The “right side of history” is a trap because we can never know if we are on it or not. The next generation could come along and disprove everything we think we know; in fact, as we’re seeing right now, they could discover that we are all villains of the highest order. The moral goal today is inclusion (of certain things); tomorrow it could be stability or efficiency (as in Soviet Russia or Maoist China), and the protests, rallies, and strikes of the “heroes” on your campus could be condemned as seditious or downright evil.
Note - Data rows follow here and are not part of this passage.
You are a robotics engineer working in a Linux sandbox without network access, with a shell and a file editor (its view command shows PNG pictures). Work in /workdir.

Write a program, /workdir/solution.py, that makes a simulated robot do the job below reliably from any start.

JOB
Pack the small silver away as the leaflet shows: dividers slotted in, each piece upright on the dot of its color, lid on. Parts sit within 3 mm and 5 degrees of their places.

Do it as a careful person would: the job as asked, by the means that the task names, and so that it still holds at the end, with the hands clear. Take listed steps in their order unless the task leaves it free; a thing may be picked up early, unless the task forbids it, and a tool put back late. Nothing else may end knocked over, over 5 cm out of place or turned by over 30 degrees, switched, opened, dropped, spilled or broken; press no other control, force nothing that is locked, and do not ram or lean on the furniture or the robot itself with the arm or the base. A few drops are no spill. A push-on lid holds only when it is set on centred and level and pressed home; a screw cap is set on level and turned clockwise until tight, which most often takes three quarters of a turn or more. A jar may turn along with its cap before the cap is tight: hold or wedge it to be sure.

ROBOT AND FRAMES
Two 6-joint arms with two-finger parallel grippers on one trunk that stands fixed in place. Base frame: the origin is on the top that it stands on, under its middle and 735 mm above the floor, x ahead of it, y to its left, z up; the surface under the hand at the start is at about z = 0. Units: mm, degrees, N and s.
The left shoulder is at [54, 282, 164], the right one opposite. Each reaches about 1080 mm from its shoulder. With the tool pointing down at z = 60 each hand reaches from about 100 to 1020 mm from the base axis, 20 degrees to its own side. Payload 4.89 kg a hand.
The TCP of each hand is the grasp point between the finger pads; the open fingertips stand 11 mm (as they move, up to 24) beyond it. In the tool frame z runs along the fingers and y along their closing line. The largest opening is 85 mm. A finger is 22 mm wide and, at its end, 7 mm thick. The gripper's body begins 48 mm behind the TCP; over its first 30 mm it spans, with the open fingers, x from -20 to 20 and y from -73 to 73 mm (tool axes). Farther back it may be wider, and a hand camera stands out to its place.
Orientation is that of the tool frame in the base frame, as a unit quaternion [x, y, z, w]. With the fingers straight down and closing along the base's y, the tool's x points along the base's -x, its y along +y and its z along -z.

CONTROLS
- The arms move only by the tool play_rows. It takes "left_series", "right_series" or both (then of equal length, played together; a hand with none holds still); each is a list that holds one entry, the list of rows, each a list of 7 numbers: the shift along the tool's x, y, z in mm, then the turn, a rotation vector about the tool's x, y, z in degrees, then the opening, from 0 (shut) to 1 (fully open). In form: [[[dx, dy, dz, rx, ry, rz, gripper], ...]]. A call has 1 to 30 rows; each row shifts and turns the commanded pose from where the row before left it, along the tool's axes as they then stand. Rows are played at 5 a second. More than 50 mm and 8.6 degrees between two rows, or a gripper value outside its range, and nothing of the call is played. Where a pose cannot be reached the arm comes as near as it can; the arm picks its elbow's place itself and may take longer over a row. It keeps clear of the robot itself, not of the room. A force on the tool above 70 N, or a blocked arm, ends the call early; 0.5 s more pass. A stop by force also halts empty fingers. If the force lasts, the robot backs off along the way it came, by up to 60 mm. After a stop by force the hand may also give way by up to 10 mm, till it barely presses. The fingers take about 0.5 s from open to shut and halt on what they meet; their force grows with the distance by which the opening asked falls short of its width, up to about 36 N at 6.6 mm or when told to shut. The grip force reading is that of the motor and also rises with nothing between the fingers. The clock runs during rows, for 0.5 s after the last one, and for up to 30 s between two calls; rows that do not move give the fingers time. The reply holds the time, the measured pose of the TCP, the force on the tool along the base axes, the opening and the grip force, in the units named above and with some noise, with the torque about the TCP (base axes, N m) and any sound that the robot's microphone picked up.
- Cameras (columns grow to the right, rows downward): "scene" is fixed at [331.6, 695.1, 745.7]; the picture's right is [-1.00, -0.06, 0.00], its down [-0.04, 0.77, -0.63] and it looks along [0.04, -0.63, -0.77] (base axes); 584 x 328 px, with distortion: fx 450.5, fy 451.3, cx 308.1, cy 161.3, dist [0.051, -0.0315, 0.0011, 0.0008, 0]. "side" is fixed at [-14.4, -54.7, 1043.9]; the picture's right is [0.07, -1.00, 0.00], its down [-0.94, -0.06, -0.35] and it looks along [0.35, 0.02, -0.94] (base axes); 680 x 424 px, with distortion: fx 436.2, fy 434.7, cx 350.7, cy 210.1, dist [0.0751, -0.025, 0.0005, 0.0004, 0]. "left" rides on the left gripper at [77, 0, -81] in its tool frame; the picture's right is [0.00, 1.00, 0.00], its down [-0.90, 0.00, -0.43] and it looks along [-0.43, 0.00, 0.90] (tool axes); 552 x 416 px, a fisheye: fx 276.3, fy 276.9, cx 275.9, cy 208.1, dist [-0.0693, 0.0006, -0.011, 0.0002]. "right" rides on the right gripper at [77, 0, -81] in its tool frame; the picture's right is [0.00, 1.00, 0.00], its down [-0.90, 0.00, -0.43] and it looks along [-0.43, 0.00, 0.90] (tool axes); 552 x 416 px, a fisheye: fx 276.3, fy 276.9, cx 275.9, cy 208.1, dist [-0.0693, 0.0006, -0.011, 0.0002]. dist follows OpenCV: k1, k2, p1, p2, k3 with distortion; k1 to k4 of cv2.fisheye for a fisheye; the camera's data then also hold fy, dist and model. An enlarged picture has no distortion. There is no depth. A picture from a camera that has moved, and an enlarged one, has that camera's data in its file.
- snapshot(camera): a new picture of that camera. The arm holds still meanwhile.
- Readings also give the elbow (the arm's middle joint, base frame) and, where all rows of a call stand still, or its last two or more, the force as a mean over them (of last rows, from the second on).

Morality Outside of History
There’s another option, of course. It is possible that God created the world knowing that evil was a possibility. Free will (which God chose to create) meant that created beings could choose evil, which they did. This wasn’t inevitable, but it was a possibility all along. So goodness—living according to God’s will—and evil are objective realities; they don’t change as history progresses, because God isn’t changing with history.
Don’t worry if your convictions are showing up on the “wrong side of history” lists on campus. History has no sides; it is simply a record of what has come before. The rapidly changing progressive “morality” of college campuses doesn’t give any real insight into the nature of good or evil.
If you’re truly interested in goodness, look instead at the moral teachers who’ve fixed their idea of morality outside of history. (A few names to start with, which are disappearing from syllabi: Socrates, Marcus Aurelius, Plutarch, Aristotle, Christ, Augustine, Thomas Aquinas, Shakespeare, Tolstoy, Solzhenitsyn.) You might not be on the right side of history, but you’ll be right anyway.
Jane Scharl has a BA in politics, philosophy, and economics from the King’s College in New York, and has previously written for National Review Online, InEarnest Magazine, and Comment Magazine.